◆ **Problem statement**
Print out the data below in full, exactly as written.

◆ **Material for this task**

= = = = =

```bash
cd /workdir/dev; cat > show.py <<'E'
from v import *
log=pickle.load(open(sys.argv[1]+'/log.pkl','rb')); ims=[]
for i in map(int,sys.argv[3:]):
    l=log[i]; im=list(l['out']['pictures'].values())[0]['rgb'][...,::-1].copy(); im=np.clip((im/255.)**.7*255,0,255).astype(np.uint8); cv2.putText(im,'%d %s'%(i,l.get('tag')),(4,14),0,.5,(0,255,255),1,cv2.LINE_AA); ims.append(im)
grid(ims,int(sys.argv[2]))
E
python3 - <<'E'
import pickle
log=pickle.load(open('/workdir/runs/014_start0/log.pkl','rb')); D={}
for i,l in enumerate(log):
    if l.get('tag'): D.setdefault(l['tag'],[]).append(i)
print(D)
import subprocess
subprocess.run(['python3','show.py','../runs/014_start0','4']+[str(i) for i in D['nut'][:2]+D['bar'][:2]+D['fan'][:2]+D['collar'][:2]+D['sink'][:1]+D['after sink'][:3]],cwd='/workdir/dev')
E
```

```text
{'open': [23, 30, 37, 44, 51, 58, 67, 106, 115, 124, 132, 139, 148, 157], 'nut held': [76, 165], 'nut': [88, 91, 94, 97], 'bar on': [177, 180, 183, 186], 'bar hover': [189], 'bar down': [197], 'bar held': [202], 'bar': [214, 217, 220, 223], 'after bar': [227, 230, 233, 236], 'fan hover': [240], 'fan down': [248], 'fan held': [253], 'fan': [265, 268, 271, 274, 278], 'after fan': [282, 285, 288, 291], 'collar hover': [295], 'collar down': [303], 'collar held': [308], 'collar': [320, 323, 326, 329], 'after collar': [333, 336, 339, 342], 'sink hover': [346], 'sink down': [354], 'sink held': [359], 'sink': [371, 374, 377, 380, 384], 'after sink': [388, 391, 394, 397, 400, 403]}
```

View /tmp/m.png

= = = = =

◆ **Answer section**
```bash
cd /workdir/dev; cat > show.py <<'E'
from v import *
log=pickle.load(open(sys.argv[1]+'/log.pkl','rb')); ims=[]
for i in map(int,sys.argv[3:]):
    l=log[i]; im=list(l['out']['pictures'].values())[0]['rgb'][...,::-1].copy(); im=np.clip((im/255.)**.7*255,0,255).astype(np.uint8); cv2.putText(im,'%d %s'%(i,l.get('tag')),(4,14),0,.5,(0,255,255),1,cv2.LINE_AA); ims.append(im)
grid(ims,int(sys.argv[2]))
E
python3 - <<'E'
import pickle
log=pickle.load(open('/workdir/runs/014_start0/log.pkl','rb')); D={}
for i,l in enumerate(log):
    if l.get('tag'): D.setdefault(l['tag'],[]).append(i)
print(D)
import subprocess
subprocess.run(['python3','show.py','../runs/014_start0','4']+[str(i) for i in D['nut'][:2]+D['bar'][:2]+D['fan'][:2]+D['collar'][:2]+D['sink'][:1]+D['after sink'][:3]],cwd='/workdir/dev')
E
```

```text
{'open': [23, 30, 37, 44, 51, 58, 67, 106, 115, 124, 132, 139, 148, 157], 'nut held': [76, 165], 'nut': [88, 91, 94, 97], 'bar on': [177, 180, 183, 186], 'bar hover': [189], 'bar down': [197], 'bar held': [202], 'bar': [214, 217, 220, 223], 'after bar': [227, 230, 233, 236], 'fan hover': [240], 'fan down': [248], 'fan held': [253], 'fan': [265, 268, 271, 274, 278], 'after fan': [282, 285, 288, 291], 'collar hover': [295], 'collar down': [303], 'collar held': [308], 'collar': [320, 323, 326, 329], 'after collar': [333, 336, 339, 342], 'sink hover': [346], 'sink down': [354], 'sink held': [359], 'sink': [371, 374, 377, 380, 384], 'after sink': [388, 391, 394, 397, 400, 403]}
```

View /tmp/m.png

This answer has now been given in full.